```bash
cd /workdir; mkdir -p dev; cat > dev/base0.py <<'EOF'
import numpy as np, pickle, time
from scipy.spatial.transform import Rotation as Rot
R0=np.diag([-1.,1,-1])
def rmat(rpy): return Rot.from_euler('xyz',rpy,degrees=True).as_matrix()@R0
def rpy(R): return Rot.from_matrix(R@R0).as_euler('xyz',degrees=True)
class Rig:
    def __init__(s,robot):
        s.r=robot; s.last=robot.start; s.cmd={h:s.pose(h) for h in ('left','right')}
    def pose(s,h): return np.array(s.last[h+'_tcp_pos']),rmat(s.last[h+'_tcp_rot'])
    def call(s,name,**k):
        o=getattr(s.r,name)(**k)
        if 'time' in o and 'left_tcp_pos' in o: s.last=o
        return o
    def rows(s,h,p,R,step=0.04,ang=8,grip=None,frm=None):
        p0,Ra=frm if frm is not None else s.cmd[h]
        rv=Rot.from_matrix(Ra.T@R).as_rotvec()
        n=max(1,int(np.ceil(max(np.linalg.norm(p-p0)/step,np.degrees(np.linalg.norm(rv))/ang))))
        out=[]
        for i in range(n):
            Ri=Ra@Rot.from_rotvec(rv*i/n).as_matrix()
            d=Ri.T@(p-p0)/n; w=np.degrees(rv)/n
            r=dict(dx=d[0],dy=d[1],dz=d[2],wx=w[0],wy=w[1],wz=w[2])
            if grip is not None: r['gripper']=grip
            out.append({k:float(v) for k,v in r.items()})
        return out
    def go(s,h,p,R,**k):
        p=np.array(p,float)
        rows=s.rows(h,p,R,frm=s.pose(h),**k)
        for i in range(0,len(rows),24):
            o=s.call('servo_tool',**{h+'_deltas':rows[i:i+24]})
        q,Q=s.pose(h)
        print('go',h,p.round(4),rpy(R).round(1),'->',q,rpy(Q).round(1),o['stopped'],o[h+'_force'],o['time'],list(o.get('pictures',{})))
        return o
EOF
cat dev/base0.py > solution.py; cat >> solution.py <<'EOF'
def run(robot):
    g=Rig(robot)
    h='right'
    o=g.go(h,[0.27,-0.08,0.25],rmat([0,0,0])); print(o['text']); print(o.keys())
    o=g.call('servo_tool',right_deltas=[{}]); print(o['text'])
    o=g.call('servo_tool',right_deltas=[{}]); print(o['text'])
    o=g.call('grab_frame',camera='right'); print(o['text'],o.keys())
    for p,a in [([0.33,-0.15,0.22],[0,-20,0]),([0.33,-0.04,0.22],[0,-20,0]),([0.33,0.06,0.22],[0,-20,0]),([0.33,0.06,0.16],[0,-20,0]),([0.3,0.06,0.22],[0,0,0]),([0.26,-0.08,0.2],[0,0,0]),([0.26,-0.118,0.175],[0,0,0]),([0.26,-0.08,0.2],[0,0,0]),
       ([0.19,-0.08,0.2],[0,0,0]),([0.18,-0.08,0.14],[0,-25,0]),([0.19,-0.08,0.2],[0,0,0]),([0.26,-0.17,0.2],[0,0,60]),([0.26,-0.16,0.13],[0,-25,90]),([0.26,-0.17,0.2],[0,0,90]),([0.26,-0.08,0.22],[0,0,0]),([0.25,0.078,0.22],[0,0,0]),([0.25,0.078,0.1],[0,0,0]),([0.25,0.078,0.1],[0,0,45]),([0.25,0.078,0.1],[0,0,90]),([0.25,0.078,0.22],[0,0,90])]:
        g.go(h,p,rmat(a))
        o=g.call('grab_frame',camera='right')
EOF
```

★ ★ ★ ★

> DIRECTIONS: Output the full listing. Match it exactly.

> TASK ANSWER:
```bash
cd /workdir; mkdir -p dev; cat > dev/base0.py <<'EOF'
import numpy as np, pickle, time
from scipy.spatial.transform import Rotation as Rot
R0=np.diag([-1.,1,-1])
def rmat(rpy): return Rot.from_euler('xyz',rpy,degrees=True).as_matrix()@R0
def rpy(R): return Rot.from_matrix(R@R0).as_euler('xyz',degrees=True)
class Rig:
    def __init__(s,robot):
        s.r=robot; s.last=robot.start; s.cmd={h:s.pose(h) for h in ('left','right')}
    def pose(s,h): return np.array(s.last[h+'_tcp_pos']),rmat(s.last[h+'_tcp_rot'])
    def call(s,name,**k):
        o=getattr(s.r,name)(**k)
        if 'time' in o and 'left_tcp_pos' in o: s.last=o
        return o
    def rows(s,h,p,R,step=0.04,ang=8,grip=None,frm=None):
        p0,Ra=frm if frm is not None else s.cmd[h]
        rv=Rot.from_matrix(Ra.T@R).as_rotvec()
        n=max(1,int(np.ceil(max(np.linalg.norm(p-p0)/step,np.degrees(np.linalg.norm(rv))/ang))))
        out=[]
        for i in range(n):
            Ri=Ra@Rot.from_rotvec(rv*i/n).as_matrix()
            d=Ri.T@(p-p0)/n; w=np.degrees(rv)/n
            r=dict(dx=d[0],dy=d[1],dz=d[2],wx=w[0],wy=w[1],wz=w[2])
            if grip is not None: r['gripper']=grip
            out.append({k:float(v) for k,v in r.items()})
        return out
    def go(s,h,p,R,**k):
        p=np.array(p,float)
        rows=s.rows(h,p,R,frm=s.pose(h),**k)
        for i in range(0,len(rows),24):
            o=s.call('servo_tool',**{h+'_deltas':rows[i:i+24]})
        q,Q=s.pose(h)
        print('go',h,p.round(4),rpy(R).round(1),'->',q,rpy(Q).round(1),o['stopped'],o[h+'_force'],o['time'],list(o.get('pictures',{})))
        return o
EOF
cat dev/base0.py > solution.py; cat >> solution.py <<'EOF'
def run(robot):
    g=Rig(robot)
    h='right'
    o=g.go(h,[0.27,-0.08,0.25],rmat([0,0,0])); print(o['text']); print(o.keys())
    o=g.call('servo_tool',right_deltas=[{}]); print(o['text'])
    o=g.call('servo_tool',right_deltas=[{}]); print(o['text'])
    o=g.call('grab_frame',camera='right'); print(o['text'],o.keys())
    for p,a in [([0.33,-0.15,0.22],[0,-20,0]),([0.33,-0.04,0.22],[0,-20,0]),([0.33,0.06,0.22],[0,-20,0]),([0.33,0.06,0.16],[0,-20,0]),([0.3,0.06,0.22],[0,0,0]),([0.26,-0.08,0.2],[0,0,0]),([0.26,-0.118,0.175],[0,0,0]),([0.26,-0.08,0.2],[0,0,0]),
       ([0.19,-0.08,0.2],[0,0,0]),([0.18,-0.08,0.14],[0,-25,0]),([0.19,-0.08,0.2],[0,0,0]),([0.26,-0.17,0.2],[0,0,60]),([0.26,-0.16,0.13],[0,-25,90]),([0.26,-0.17,0.2],[0,0,90]),([0.26,-0.08,0.22],[0,0,0]),([0.25,0.078,0.22],[0,0,0]),([0.25,0.078,0.1],[0,0,0]),([0.25,0.078,0.1],[0,0,45]),([0.25,0.078,0.1],[0,0,90]),([0.25,0.078,0.22],[0,0,90])]:
        g.go(h,p,rmat(a))
        o=g.call('grab_frame',camera='right')
EOF
```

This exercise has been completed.